Es begann in einem Haus in Jerusalem, mit einer Handvoll Männern und Frauen, die selbst nicht mehr wussten, was sie denn noch glauben sollten. Vielleicht war ja was dran, an den Berichten und Gerüchten, die durch die Stadt liefen und sagten, dass Jesus wieder lebe. Dann hatten sie allen Grund, sich bedroht zu fühlen. Denn die Machthaber würden so was nie und nimmer dulden. Mit der Hinrichtung wollten sie Jesus ja ein für allemal zum Schweigen bringen. So sind die Freunde vorsichtig geworden, haben sich eingeigelt, hin­ter verrammelten Türen, verunsichert und verängstigt. Und auf einmal ist alles anders. Auf einmal steht Jesus vor ihnen. Anders als sie ihn kannten und doch ohne jeden Zweifel er selbst. Und in all die zweifelnde Mutlosigkeit hinein fällt das Wort vom Frieden. 
Das Gegenteil von Frieden ist nicht der Krieg, sondern die Angst. Die Angst, aus der her­aus alles Mögliche entstehen kann, auch der Krieg und alle seine Ableger, die Unter­drückung, die Bewaffnung, die Drohung mit Gewalt. Auch die Angststarre, die einen läh­men kann und jede Bewegung unmöglich macht. 
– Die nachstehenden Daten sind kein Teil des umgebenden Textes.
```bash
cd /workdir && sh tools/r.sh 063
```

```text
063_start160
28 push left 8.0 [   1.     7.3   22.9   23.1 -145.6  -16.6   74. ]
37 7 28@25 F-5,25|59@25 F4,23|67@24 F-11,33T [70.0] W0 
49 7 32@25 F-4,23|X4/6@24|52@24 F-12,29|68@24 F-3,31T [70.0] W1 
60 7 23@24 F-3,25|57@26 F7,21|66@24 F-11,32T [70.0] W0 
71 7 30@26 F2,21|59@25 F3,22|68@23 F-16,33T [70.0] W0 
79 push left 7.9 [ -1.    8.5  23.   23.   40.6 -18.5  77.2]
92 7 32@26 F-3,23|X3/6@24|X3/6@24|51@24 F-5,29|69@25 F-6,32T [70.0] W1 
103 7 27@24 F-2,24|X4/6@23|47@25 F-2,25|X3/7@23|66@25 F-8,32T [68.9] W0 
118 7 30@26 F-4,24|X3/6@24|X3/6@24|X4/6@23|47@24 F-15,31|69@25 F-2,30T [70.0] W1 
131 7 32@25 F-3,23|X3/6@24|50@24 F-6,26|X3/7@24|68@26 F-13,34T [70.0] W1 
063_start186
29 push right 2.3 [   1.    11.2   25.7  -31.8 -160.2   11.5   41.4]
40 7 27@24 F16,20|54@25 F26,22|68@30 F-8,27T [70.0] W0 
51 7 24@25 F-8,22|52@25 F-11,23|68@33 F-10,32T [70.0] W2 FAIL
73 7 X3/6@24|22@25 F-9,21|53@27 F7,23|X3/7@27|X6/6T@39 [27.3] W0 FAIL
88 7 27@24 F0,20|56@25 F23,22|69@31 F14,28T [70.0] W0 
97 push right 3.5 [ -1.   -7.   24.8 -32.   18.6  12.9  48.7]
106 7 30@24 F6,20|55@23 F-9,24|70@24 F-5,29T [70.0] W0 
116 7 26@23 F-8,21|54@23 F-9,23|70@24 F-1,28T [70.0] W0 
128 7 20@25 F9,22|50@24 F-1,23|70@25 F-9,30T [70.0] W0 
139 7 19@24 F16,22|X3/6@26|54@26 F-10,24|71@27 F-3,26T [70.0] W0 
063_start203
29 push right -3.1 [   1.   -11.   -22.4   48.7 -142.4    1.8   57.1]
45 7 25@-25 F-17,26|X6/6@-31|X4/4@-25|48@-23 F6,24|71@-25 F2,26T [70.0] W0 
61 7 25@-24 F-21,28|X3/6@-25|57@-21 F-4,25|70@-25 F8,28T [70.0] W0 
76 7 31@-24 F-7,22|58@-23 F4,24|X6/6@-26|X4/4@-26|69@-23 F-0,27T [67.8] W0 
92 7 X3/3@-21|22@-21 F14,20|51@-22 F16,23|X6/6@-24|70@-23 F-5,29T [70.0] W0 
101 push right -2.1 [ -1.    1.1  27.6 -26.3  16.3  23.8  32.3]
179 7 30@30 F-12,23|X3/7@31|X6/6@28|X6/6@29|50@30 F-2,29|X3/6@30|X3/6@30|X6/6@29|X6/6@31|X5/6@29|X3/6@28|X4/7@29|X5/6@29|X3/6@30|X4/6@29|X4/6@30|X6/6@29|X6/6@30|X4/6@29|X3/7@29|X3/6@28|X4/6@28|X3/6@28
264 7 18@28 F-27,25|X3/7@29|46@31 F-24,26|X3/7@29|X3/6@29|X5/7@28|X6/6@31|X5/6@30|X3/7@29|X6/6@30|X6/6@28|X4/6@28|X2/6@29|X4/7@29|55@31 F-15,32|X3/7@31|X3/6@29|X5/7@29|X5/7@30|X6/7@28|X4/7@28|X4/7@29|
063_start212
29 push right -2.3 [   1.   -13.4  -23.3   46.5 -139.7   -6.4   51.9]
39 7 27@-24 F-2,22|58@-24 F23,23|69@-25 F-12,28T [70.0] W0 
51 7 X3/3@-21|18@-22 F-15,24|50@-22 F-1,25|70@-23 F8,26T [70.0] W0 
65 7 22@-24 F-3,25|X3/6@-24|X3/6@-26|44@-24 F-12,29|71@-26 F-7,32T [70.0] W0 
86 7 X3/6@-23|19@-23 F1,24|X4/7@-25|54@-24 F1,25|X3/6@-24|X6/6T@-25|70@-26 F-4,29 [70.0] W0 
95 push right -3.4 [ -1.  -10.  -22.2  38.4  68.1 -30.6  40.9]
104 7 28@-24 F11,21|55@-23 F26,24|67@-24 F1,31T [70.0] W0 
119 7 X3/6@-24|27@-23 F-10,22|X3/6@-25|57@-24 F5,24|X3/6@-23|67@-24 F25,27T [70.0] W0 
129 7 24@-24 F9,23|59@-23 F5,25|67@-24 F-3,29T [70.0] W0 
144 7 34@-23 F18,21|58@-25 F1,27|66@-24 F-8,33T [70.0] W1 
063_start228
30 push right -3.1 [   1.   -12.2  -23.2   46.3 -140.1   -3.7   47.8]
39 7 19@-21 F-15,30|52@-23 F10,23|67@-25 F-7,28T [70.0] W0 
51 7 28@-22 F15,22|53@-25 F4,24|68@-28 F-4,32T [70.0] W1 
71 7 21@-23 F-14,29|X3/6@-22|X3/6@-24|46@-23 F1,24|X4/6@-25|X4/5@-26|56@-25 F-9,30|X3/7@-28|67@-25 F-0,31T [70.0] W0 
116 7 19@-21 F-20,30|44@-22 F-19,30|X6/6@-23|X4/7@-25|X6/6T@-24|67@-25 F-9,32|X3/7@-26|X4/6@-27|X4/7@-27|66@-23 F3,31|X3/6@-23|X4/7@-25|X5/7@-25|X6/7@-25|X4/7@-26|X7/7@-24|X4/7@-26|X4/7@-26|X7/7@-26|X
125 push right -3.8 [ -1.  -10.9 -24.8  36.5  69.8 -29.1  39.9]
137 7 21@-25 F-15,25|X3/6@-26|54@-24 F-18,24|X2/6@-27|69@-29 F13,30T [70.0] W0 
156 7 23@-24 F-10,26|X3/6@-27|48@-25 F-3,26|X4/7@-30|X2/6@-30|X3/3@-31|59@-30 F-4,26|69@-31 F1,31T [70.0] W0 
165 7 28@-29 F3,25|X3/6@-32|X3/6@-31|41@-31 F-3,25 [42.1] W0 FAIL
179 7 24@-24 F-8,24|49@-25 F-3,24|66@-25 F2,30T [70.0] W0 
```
Manchmal meine ich fast, meine Kirche sitzt heute wieder in jenem engen Zimmer in Jeru­salem, ängstlich und ratlos. Ich sehe sie vor mir, wie sie sich einschließt mit ihren Schät­zen an Glaubenssätzen und Traditionen, damit ihr die ja nicht gestohlen werden oder in den Dreck gezogen. Und ich frage mich: Wovor haben wir solche Angst? Haben wir etwa vergessen, dass in unserer Gründungsurkunde das Wort vom Frieden steht?
Ich wünsche Ihnen ein schönes Pfingstfest - friedlich und angstfrei. Und unseren Kirchen wünsche ich, dass es für sie wirklich Pfingsten wird. Dass sie sich nicht von ihrer Angst leiten lassen, sondern der Verheißung des Friedens trauen.